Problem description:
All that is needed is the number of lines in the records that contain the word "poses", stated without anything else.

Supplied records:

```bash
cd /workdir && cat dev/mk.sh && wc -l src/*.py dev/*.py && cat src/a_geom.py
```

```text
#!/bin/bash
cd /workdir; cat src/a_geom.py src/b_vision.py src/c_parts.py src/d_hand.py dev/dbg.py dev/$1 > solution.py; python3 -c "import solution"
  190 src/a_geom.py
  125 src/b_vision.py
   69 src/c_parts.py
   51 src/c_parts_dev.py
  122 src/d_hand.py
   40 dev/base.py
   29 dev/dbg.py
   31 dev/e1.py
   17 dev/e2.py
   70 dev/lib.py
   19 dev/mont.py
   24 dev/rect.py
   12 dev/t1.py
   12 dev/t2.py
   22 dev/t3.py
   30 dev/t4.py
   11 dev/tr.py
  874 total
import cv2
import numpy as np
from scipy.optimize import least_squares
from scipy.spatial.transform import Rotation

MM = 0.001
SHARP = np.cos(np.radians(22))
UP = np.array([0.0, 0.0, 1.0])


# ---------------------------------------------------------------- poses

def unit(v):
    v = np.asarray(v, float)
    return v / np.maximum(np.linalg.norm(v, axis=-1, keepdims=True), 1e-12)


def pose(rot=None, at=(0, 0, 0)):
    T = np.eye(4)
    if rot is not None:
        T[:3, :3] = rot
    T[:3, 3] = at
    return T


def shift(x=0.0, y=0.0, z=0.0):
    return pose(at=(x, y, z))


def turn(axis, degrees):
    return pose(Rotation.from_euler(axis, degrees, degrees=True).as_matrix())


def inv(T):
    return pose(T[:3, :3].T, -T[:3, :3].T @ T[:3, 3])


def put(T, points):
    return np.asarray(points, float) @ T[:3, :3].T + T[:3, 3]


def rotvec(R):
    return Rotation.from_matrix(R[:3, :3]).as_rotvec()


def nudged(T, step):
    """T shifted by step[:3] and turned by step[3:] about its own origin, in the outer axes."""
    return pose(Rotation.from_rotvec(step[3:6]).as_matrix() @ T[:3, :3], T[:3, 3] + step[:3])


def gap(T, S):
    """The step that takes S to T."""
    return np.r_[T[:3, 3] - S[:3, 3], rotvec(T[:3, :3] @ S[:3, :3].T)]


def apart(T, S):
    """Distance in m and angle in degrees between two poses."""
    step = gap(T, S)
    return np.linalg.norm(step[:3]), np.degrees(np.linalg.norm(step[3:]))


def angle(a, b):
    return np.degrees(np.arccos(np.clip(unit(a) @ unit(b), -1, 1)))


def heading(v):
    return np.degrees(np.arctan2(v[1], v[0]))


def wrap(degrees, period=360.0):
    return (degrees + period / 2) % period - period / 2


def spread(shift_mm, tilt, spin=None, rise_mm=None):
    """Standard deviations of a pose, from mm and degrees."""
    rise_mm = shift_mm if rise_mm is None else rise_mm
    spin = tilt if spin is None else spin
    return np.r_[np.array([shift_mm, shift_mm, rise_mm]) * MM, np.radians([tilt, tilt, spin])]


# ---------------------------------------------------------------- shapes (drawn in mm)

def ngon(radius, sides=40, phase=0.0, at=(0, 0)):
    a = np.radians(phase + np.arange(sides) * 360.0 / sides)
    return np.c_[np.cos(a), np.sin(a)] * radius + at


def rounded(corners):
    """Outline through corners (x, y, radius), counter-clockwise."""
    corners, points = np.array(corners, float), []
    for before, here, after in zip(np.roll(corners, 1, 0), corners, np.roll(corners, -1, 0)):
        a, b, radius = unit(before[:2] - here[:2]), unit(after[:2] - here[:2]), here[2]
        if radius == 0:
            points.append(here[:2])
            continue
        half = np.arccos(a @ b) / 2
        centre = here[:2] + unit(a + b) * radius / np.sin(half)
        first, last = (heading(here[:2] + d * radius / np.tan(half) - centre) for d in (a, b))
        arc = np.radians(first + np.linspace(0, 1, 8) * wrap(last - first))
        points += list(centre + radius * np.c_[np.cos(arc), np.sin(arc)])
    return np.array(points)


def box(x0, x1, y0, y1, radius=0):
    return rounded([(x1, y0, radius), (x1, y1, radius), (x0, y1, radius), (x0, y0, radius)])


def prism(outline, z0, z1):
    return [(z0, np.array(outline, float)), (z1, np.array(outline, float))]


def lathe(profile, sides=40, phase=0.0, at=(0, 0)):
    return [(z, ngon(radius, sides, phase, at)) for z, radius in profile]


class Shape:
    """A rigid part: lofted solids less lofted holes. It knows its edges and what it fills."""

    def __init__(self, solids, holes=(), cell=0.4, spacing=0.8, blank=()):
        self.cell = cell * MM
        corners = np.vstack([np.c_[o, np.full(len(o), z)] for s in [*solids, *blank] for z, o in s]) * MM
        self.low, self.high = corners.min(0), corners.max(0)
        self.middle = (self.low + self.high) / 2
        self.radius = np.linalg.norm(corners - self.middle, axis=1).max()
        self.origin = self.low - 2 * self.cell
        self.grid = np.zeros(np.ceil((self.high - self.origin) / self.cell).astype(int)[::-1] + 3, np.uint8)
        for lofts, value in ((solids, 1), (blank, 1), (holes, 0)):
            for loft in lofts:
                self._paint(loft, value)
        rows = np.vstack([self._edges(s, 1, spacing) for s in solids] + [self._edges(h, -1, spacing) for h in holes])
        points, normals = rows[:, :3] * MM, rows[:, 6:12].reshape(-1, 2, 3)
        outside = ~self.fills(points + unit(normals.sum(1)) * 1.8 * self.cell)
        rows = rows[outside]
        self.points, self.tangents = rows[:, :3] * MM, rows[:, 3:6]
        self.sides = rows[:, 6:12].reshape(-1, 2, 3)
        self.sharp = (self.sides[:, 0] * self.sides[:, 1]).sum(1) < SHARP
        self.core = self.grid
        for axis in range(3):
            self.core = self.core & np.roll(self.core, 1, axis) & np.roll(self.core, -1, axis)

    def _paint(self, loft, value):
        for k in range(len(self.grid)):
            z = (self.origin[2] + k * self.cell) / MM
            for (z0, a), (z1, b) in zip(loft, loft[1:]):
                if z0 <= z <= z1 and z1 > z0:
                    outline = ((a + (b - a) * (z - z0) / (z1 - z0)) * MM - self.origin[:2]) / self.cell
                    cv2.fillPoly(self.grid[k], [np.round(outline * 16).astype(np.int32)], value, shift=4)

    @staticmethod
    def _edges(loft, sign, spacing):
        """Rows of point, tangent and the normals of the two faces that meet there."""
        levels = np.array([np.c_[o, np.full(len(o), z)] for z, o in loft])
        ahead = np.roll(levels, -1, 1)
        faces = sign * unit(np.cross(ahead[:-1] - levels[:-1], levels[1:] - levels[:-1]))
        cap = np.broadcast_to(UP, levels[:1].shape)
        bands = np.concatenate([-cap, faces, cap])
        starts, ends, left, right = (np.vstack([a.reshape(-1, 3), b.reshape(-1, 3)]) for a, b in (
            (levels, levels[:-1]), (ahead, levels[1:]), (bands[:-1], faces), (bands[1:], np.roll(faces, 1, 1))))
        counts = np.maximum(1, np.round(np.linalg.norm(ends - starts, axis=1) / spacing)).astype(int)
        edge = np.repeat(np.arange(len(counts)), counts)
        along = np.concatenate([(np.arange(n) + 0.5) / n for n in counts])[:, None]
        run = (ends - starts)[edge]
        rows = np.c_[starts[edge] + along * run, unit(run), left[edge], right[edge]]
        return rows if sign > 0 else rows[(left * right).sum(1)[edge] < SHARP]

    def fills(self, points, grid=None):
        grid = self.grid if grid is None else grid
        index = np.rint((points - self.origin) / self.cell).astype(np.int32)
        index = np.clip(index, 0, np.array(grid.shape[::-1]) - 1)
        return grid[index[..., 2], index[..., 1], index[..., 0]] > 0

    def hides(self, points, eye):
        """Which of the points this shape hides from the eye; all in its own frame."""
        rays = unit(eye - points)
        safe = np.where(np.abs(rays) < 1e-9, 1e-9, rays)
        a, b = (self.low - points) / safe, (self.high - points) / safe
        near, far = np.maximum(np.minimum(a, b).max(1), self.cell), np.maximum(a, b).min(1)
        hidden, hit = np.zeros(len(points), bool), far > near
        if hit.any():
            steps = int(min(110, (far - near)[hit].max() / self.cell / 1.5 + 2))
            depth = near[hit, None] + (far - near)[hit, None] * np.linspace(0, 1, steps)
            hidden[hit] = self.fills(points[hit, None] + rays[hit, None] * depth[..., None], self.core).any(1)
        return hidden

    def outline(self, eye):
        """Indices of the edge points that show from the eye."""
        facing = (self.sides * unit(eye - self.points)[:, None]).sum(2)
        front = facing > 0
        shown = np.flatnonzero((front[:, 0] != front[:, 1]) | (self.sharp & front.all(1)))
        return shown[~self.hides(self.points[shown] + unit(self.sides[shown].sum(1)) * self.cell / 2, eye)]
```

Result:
2